On the Control of Redox Biochemistry: Applications of Noncanonical Redox Cofactors
Abstract
Biomanufacturing is an approach to production that repurposes cellular metabolism to transform inexpensive, renewable resources into value-added chemicals. While recent efforts haverapidly expanded product scope and improved product yields, many products developed at lab scale fail to reach markets. This problem exists largely due to the staggering complexity of natural metabolism that distributes crucial resources, such as electrons, across the vast metabolic network. Natural metabolism relies on chemical compartmentalization of two redox cofactors, NAD+ and NADP+, to orchestrate the directions of life-essential redox reactions. These redox cofactors are insulated from each other to permit thermodynamically incompatible reactions to occur simultaneously and in the same space.
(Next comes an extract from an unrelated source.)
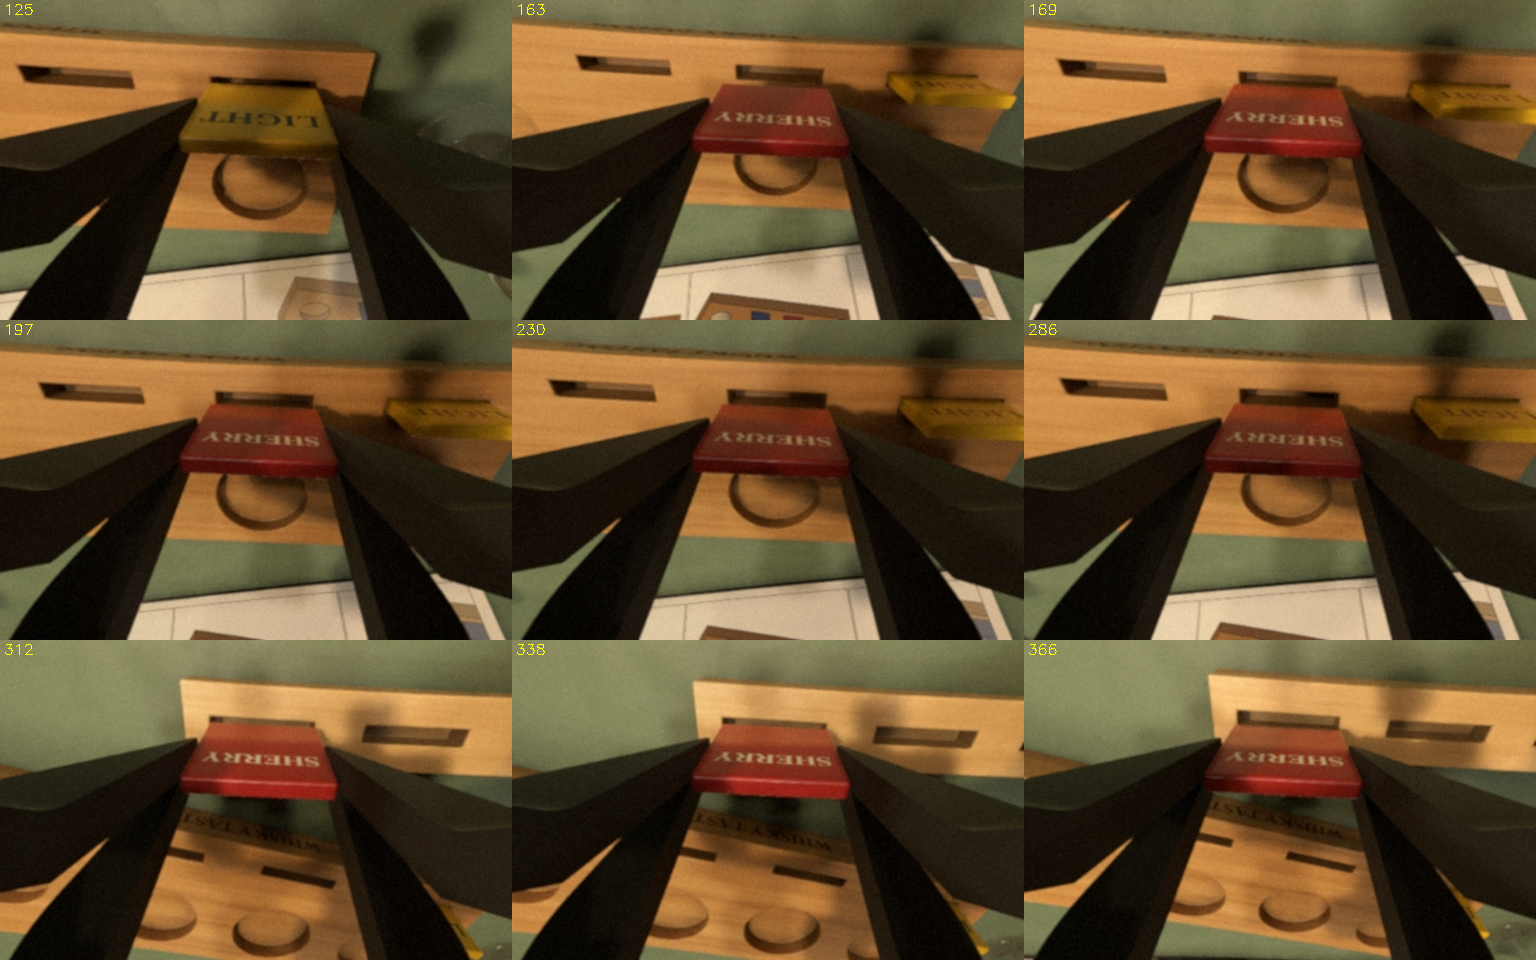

Here, we investigate the recreation of this indispensable design in cellular metabolism,chemical compartmentalization by specific coenzymes, using a new-to-Nature redox cofactor, nicotinamide mononucleotide (NMN+). In Chapter 1, I introduce a framework to evaluate control of redox reaction equilbria and review relevant literature. In Chapter 2, we engineer the enzymes necessary to test our hypotheses on the control of redox reaction equilibria that can be achieved with noncanonical redox cofactors. In Chapter 3, we evaluate application of a complete toolkit for the modulation of NMNH/NMN+ ratio in vitro and in vivo, both in the presence of dramatically opposed NADH/NAD+ or NADPH/NADP+ ratios. In Chapter 4, I discuss efforts to engineer Escherichia coli ’s pyruvate dehydrogenase complex to specifically interface NMN+ in an effort to develop growth-coupled NMN+ reduction. Finally, in Chapter 5, I explore engineering the pyruvate dehydrogenase complex as a test-bed for extremely far-from-equilibrium redox biochemistry.
This work presents the first generation of a full infrastructure of using NMN+ as anorthogonal redox cofactor with its designated electron source and electron sink. The work presented here focuses on applications that directly address limitations in biomanufacturing. However, looking far forward, access to genetically encoded tools for precise control of reduction potential in specific metabolic processes could also be essential for applications that address challenges in human health by precise maintenance of the delicate redox patterns that support life. This work aims to be a foundation upon which future orthogonal metabolic systems are established.